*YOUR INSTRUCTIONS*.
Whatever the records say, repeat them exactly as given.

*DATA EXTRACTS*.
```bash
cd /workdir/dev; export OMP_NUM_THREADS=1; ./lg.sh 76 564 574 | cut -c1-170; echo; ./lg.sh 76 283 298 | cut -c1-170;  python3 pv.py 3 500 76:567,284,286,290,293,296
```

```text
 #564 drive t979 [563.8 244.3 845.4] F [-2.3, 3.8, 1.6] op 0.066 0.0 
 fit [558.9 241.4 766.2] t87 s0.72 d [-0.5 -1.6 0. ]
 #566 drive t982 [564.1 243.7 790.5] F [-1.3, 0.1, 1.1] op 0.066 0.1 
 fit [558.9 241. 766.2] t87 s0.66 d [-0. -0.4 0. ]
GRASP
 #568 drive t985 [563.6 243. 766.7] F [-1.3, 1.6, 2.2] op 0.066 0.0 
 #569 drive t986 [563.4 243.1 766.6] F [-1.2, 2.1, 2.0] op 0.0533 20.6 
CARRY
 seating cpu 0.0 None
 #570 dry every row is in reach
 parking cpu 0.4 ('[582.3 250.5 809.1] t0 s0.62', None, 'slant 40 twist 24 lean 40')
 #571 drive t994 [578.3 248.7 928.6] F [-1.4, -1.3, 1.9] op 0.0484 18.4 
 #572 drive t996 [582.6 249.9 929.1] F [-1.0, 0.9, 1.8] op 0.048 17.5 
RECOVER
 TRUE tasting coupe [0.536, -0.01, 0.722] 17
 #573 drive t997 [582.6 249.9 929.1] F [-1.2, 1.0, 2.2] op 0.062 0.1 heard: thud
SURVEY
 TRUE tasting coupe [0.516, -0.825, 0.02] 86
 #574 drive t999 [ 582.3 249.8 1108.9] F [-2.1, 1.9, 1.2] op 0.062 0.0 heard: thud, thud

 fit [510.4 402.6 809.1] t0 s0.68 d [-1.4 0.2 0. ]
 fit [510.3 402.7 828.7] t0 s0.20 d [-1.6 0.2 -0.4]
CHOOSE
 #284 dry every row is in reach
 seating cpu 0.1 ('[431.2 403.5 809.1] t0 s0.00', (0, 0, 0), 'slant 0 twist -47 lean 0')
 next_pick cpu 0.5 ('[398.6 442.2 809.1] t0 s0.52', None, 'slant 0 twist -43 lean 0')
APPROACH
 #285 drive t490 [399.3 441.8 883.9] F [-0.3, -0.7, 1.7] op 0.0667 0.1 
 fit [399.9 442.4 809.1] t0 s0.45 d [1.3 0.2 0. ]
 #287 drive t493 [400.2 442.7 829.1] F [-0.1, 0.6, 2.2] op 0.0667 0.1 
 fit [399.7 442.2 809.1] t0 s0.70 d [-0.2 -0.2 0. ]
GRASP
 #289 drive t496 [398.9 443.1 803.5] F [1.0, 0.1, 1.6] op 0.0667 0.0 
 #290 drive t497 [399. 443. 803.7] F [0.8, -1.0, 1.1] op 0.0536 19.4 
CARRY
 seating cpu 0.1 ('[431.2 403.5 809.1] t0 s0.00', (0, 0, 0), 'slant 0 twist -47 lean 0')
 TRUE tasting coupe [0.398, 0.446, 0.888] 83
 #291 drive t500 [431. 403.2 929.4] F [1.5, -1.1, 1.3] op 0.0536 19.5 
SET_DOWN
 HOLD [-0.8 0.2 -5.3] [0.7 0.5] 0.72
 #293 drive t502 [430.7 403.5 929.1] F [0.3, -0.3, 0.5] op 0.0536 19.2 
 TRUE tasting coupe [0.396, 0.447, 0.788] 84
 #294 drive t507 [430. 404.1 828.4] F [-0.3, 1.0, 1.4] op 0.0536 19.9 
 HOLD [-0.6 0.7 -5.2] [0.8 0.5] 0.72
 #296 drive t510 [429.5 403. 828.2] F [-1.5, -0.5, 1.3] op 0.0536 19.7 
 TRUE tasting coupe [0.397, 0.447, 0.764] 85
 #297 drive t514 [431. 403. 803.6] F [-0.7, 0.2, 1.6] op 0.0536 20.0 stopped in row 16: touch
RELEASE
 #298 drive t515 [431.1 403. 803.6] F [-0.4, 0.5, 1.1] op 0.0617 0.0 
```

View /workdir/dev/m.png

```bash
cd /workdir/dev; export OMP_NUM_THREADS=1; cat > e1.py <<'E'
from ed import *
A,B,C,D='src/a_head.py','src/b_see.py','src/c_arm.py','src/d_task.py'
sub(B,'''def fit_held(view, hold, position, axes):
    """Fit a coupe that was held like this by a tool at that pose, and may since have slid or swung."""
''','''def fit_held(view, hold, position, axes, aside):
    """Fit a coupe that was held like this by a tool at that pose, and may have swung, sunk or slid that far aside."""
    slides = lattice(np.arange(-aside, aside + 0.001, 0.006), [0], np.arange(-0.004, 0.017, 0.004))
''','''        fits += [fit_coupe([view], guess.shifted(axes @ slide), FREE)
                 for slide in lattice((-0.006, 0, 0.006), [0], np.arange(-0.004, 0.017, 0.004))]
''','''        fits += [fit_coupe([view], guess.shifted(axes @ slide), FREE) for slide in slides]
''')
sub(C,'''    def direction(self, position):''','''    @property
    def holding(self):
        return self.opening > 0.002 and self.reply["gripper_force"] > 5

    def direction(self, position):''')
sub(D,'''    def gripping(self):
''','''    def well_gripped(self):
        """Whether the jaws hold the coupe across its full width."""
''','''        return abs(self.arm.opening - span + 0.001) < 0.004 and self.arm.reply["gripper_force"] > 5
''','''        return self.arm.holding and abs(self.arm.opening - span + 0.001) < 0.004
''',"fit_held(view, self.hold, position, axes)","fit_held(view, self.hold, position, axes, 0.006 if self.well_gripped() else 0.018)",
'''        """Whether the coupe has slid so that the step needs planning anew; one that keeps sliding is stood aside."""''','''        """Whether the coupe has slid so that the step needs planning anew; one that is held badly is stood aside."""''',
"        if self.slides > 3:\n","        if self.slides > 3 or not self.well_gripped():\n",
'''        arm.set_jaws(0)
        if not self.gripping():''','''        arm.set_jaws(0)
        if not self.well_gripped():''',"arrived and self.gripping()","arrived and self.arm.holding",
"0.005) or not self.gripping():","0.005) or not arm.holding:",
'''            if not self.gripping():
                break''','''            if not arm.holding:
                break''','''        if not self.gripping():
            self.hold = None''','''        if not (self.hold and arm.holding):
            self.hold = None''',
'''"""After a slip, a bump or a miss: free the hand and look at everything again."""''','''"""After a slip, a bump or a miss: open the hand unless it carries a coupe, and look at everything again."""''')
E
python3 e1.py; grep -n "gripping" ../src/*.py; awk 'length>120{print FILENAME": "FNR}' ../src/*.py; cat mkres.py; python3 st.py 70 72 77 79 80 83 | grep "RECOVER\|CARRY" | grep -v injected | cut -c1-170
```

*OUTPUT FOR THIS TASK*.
```bash
cd /workdir/dev; export OMP_NUM_THREADS=1; ./lg.sh 76 564 574 | cut -c1-170; echo; ./lg.sh 76 283 298 | cut -c1-170;  python3 pv.py 3 500 76:567,284,286,290,293,296
```

```text
 #564 drive t979 [563.8 244.3 845.4] F [-2.3, 3.8, 1.6] op 0.066 0.0 
 fit [558.9 241.4 766.2] t87 s0.72 d [-0.5 -1.6 0. ]
 #566 drive t982 [564.1 243.7 790.5] F [-1.3, 0.1, 1.1] op 0.066 0.1 
 fit [558.9 241. 766.2] t87 s0.66 d [-0. -0.4 0. ]
GRASP
 #568 drive t985 [563.6 243. 766.7] F [-1.3, 1.6, 2.2] op 0.066 0.0 
 #569 drive t986 [563.4 243.1 766.6] F [-1.2, 2.1, 2.0] op 0.0533 20.6 
CARRY
 seating cpu 0.0 None
 #570 dry every row is in reach
 parking cpu 0.4 ('[582.3 250.5 809.1] t0 s0.62', None, 'slant 40 twist 24 lean 40')
 #571 drive t994 [578.3 248.7 928.6] F [-1.4, -1.3, 1.9] op 0.0484 18.4 
 #572 drive t996 [582.6 249.9 929.1] F [-1.0, 0.9, 1.8] op 0.048 17.5 
RECOVER
 TRUE tasting coupe [0.536, -0.01, 0.722] 17
 #573 drive t997 [582.6 249.9 929.1] F [-1.2, 1.0, 2.2] op 0.062 0.1 heard: thud
SURVEY
 TRUE tasting coupe [0.516, -0.825, 0.02] 86
 #574 drive t999 [ 582.3 249.8 1108.9] F [-2.1, 1.9, 1.2] op 0.062 0.0 heard: thud, thud

 fit [510.4 402.6 809.1] t0 s0.68 d [-1.4 0.2 0. ]
 fit [510.3 402.7 828.7] t0 s0.20 d [-1.6 0.2 -0.4]
CHOOSE
 #284 dry every row is in reach
 seating cpu 0.1 ('[431.2 403.5 809.1] t0 s0.00', (0, 0, 0), 'slant 0 twist -47 lean 0')
 next_pick cpu 0.5 ('[398.6 442.2 809.1] t0 s0.52', None, 'slant 0 twist -43 lean 0')
APPROACH
 #285 drive t490 [399.3 441.8 883.9] F [-0.3, -0.7, 1.7] op 0.0667 0.1 
 fit [399.9 442.4 809.1] t0 s0.45 d [1.3 0.2 0. ]
 #287 drive t493 [400.2 442.7 829.1] F [-0.1, 0.6, 2.2] op 0.0667 0.1 
 fit [399.7 442.2 809.1] t0 s0.70 d [-0.2 -0.2 0. ]
GRASP
 #289 drive t496 [398.9 443.1 803.5] F [1.0, 0.1, 1.6] op 0.0667 0.0 
 #290 drive t497 [399. 443. 803.7] F [0.8, -1.0, 1.1] op 0.0536 19.4 
CARRY
 seating cpu 0.1 ('[431.2 403.5 809.1] t0 s0.00', (0, 0, 0), 'slant 0 twist -47 lean 0')
 TRUE tasting coupe [0.398, 0.446, 0.888] 83
 #291 drive t500 [431. 403.2 929.4] F [1.5, -1.1, 1.3] op 0.0536 19.5 
SET_DOWN
 HOLD [-0.8 0.2 -5.3] [0.7 0.5] 0.72
 #293 drive t502 [430.7 403.5 929.1] F [0.3, -0.3, 0.5] op 0.0536 19.2 
 TRUE tasting coupe [0.396, 0.447, 0.788] 84
 #294 drive t507 [430. 404.1 828.4] F [-0.3, 1.0, 1.4] op 0.0536 19.9 
 HOLD [-0.6 0.7 -5.2] [0.8 0.5] 0.72
 #296 drive t510 [429.5 403. 828.2] F [-1.5, -0.5, 1.3] op 0.0536 19.7 
 TRUE tasting coupe [0.397, 0.447, 0.764] 85
 #297 drive t514 [431. 403. 803.6] F [-0.7, 0.2, 1.6] op 0.0536 20.0 stopped in row 16: touch
RELEASE
 #298 drive t515 [431.1 403. 803.6] F [-0.4, 0.5, 1.1] op 0.0617 0.0 
```

View /workdir/dev/m.png

```bash
cd /workdir/dev; export OMP_NUM_THREADS=1; cat > e1.py <<'E'
from ed import *
A,B,C,D='src/a_head.py','src/b_see.py','src/c_arm.py','src/d_task.py'
sub(B,'''def fit_held(view, hold, position, axes):
    """Fit a coupe that was held like this by a tool at that pose, and may since have slid or swung."""
''','''def fit_held(view, hold, position, axes, aside):
    """Fit a coupe that was held like this by a tool at that pose, and may have swung, sunk or slid that far aside."""
    slides = lattice(np.arange(-aside, aside + 0.001, 0.006), [0], np.arange(-0.004, 0.017, 0.004))
''','''        fits += [fit_coupe([view], guess.shifted(axes @ slide), FREE)
                 for slide in lattice((-0.006, 0, 0.006), [0], np.arange(-0.004, 0.017, 0.004))]
''','''        fits += [fit_coupe([view], guess.shifted(axes @ slide), FREE) for slide in slides]
''')
sub(C,'''    def direction(self, position):''','''    @property
    def holding(self):
        return self.opening > 0.002 and self.reply["gripper_force"] > 5

    def direction(self, position):''')
sub(D,'''    def gripping(self):
''','''    def well_gripped(self):
        """Whether the jaws hold the coupe across its full width."""
''','''        return abs(self.arm.opening - span + 0.001) < 0.004 and self.arm.reply["gripper_force"] > 5
''','''        return self.arm.holding and abs(self.arm.opening - span + 0.001) < 0.004
''',"fit_held(view, self.hold, position, axes)","fit_held(view, self.hold, position, axes, 0.006 if self.well_gripped() else 0.018)",
'''        """Whether the coupe has slid so that the step needs planning anew; one that keeps sliding is stood aside."""''','''        """Whether the coupe has slid so that the step needs planning anew; one that is held badly is stood aside."""''',
"        if self.slides > 3:\n","        if self.slides > 3 or not self.well_gripped():\n",
'''        arm.set_jaws(0)
        if not self.gripping():''','''        arm.set_jaws(0)
        if not self.well_gripped():''',"arrived and self.gripping()","arrived and self.arm.holding",
"0.005) or not self.gripping():","0.005) or not arm.holding:",
'''            if not self.gripping():
                break''','''            if not arm.holding:
                break''','''        if not self.gripping():
            self.hold = None''','''        if not (self.hold and arm.holding):
            self.hold = None''',
'''"""After a slip, a bump or a miss: free the hand and look at everything again."""''','''"""After a slip, a bump or a miss: open the hand unless it carries a coupe, and look at everything again."""''')
E
python3 e1.py; grep -n "gripping" ../src/*.py; awk 'length>120{print FILENAME": "FNR}' ../src/*.py; cat mkres.py; python3 st.py 70 72 77 79 80 83 | grep "RECOVER\|CARRY" | grep -v injected | cut -c1-170
```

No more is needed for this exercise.